High fat diet triggers dangerous activity in common gene
A surprise discovery in fat mice will lead to novel treatments for obesity and Type 2 Diabetes in humans according to new research.
Studies lead by Professor Chris Proud at the South Australian Health and Medical Research Institute (SAHMRI) show that a high fat diet triggers activity in a gene known as MNK.
"With a high fat diet, the mice without the MNK are protected from accumulating high levels of body fat, developing diabetes and displaying inflammation in their fat tissue," he said.
All three of these features were seen in the normal mice enjoying a high fat diet, and are also characteristic of the changes seen in morbidly overweight humans.
Professor Proud and his colleagues are now looking at the mechanism through which MNK has activity.

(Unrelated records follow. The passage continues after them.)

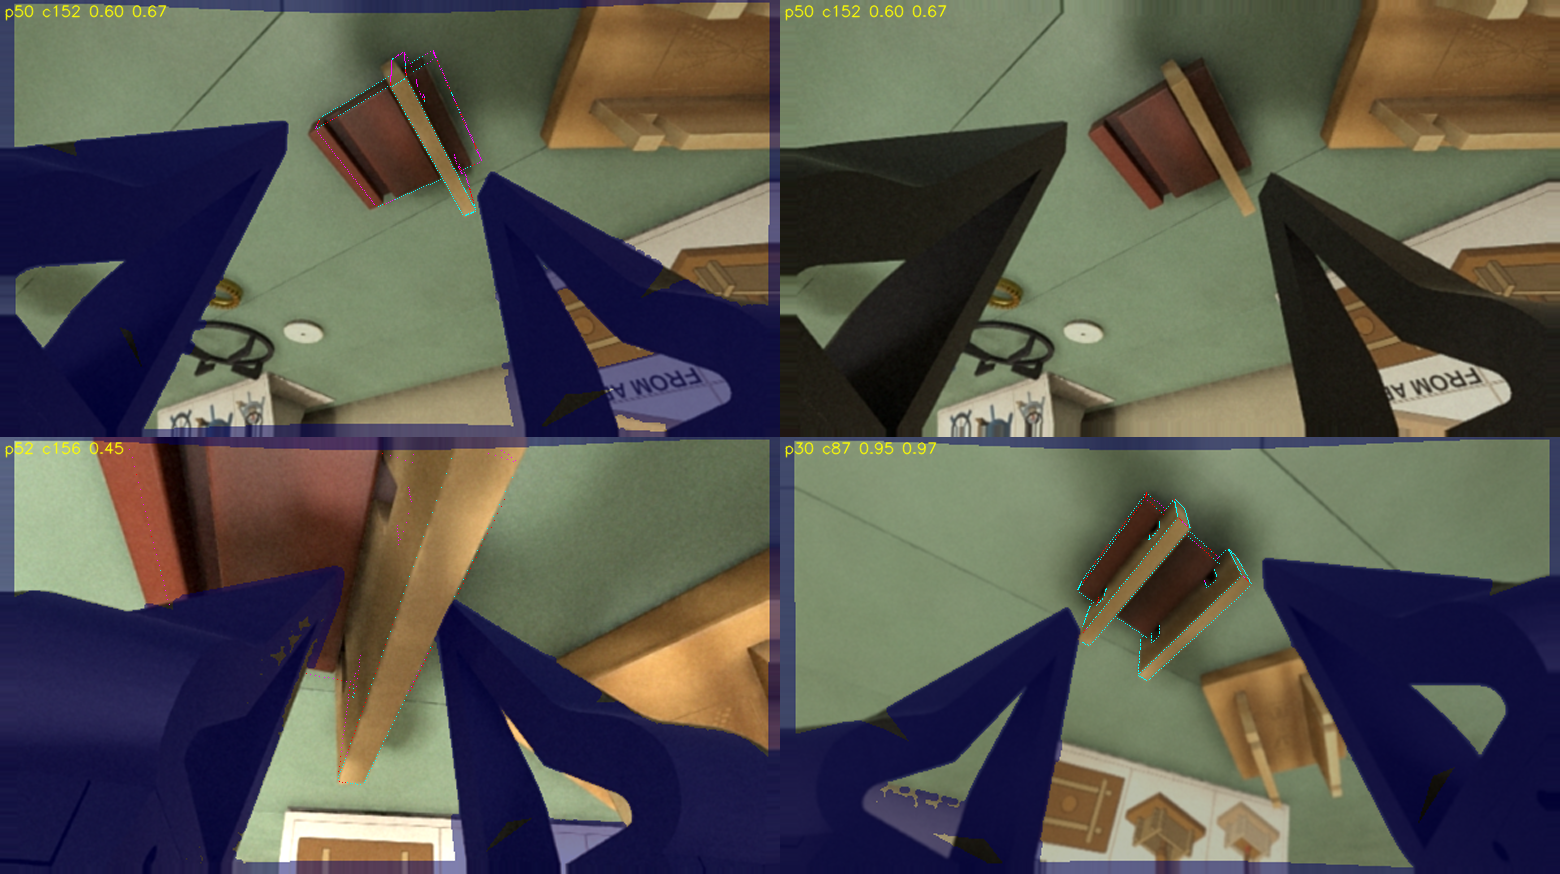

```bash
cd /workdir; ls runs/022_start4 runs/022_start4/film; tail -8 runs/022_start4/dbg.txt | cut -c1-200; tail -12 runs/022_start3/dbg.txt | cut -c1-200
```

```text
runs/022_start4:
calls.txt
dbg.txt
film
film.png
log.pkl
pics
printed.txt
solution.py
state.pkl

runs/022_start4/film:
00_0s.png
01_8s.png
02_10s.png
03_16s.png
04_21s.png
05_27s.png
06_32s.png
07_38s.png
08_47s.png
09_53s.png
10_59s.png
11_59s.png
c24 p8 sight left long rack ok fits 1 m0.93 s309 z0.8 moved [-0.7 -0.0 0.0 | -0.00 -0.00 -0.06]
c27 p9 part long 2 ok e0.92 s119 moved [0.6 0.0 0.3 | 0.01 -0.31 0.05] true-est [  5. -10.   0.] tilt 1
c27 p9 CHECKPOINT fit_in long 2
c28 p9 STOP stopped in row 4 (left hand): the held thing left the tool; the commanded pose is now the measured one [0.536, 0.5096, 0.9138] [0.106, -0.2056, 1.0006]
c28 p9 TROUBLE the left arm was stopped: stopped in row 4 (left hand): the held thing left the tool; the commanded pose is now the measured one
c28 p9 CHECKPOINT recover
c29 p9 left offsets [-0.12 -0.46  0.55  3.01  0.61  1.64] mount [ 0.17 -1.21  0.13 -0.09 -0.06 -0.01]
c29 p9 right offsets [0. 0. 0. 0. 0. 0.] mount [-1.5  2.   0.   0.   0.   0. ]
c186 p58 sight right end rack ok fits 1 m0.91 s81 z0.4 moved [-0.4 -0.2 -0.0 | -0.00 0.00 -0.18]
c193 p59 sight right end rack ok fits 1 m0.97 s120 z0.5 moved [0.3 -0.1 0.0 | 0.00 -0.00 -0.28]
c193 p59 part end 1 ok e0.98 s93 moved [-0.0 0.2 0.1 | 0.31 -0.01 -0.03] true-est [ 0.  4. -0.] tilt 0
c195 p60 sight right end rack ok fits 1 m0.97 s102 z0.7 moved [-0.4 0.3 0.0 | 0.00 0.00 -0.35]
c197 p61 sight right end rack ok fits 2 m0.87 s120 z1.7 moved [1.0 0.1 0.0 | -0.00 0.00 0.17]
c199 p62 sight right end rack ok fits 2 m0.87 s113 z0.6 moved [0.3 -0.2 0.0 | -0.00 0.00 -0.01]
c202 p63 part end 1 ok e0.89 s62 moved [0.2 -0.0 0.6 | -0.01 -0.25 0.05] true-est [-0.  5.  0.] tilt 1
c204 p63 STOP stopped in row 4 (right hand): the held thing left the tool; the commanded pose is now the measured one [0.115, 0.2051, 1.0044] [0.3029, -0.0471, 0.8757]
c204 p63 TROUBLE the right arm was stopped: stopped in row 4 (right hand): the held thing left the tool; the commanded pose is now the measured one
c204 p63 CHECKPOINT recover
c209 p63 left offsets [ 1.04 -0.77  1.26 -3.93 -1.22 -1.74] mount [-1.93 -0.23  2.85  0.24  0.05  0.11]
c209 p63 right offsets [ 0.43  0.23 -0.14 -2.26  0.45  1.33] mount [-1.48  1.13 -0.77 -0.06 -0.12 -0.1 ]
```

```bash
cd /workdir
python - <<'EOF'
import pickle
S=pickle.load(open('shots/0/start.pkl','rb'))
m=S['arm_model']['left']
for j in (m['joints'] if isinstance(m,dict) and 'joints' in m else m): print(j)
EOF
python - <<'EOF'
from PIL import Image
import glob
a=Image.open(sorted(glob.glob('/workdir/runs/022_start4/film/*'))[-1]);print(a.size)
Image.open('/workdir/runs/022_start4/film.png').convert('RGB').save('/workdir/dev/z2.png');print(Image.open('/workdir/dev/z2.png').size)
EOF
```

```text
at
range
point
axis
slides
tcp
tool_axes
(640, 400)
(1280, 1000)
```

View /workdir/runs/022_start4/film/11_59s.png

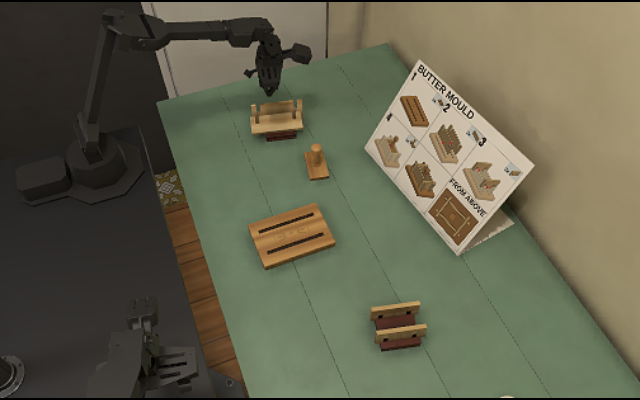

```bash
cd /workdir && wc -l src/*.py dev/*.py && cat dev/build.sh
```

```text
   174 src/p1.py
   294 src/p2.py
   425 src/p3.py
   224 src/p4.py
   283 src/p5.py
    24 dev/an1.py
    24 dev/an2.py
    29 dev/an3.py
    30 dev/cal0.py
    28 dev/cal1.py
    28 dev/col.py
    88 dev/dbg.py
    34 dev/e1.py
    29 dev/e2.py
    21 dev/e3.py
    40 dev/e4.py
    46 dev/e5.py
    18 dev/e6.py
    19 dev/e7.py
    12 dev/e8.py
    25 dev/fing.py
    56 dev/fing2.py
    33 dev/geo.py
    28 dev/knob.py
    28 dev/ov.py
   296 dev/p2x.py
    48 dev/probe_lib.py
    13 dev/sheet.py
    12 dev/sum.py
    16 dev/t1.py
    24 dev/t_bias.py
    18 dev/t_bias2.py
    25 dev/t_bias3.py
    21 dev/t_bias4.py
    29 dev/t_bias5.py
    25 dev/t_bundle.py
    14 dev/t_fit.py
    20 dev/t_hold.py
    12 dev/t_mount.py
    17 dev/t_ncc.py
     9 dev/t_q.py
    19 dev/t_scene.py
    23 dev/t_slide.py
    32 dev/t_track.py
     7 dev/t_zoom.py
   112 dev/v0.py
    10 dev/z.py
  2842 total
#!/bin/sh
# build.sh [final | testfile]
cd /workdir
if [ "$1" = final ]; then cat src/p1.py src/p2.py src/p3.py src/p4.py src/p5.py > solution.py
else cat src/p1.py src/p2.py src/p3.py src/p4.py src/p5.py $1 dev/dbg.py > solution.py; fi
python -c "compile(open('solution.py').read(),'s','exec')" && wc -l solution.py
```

"We're interested in whether MNK plays a role in creating new fat cells, or expanding fat cells that already exist," he said.
"We're conducting more experiments with mice and fat cells in culture for quicker progress."
Professor Proud is also exploring whether a drug that blocks the activity of MNK could provide therapeutic options in humans.
"We're working with local colleagues at University of South Australia, and others in the United Kingdom, Singapore and perhaps China for drug development," he said.
MNK is a common gene found in animals and humans, and appears to have a detrimental effect only with a high fat diet. Professor Proud and his colleagues discovered its role in obesity through serendipity.
"We've known about the MNK gene and the protein it produces for a long time," said Professor Proud.
"We noticed that there were high levels of MNKs in fat cells and in liver and muscle – which are important tissues for obesity and type 2 diabetes – and so we took a punt on it. It turned out to be very interesting!"
Professor Proud has applied for an Australian patent to protect the therapeutic applications of MNK, and ultimately will also look towards North America and Europe.